This is why chasing an all equity benchmark is inherently flawed. Benchmark indexes are riddled with issues that you can not replicate in your portfolio which I discussed in detail in “Active vs. Passive & The Simple Reasons You Can’t Beat An Index:”
The reason that individuals are plagued by these emotional behaviors is due to well-meaning articles espousing stock ownership at cyclical valuation peaks.
Sure, it is entirely possible the current cyclical bull market is not over yet.
Momentum driven markets are hard to kill in the latter stages, particularly as exuberance builds. However, they do eventually end. That is unless the Fed has truly figured out a way to repeal economic and business cycles altogether. As we enter into the next decade, we are likely closer to the next contraction than not. This is particularly the case as the Federal Reserve continues to build a bigger economic void in the future by pulling forward consumption through its monetary policies.

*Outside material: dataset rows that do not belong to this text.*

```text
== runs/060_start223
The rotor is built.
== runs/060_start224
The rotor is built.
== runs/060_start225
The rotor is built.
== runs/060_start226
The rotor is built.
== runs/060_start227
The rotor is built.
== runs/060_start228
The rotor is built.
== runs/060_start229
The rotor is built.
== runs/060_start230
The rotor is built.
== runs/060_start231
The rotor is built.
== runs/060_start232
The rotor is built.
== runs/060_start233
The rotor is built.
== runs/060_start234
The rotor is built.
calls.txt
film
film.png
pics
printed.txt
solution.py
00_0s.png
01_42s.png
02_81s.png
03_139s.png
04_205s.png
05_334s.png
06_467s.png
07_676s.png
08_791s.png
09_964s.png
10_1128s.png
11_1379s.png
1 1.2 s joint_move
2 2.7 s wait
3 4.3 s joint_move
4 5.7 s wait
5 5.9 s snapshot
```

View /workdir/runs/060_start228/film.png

Will the market likely be higher in another decade from now? Maybe. However, if interest rates or inflation rise sharply, the economy moves through a normal recessionary cycle, or if Jack Bogle is right – then things could be much more disappointing. As Seth Klarman from Baupost Capital once stated:
“Can we say when it will end? No. Can we say that it will end? Yes. And when it ends and the trend reverses, here is what we can say for sure. Few will be ready. Few will be prepared.”
We saw much of the same mainstream analysis at the peak of the markets in 1999, and again in 2007. New valuation metrics, IPO’s of negligible companies, valuation dismissals as “this time was different,” and a building exuberance were all common themes. Unfortunately, the outcomes were always the same.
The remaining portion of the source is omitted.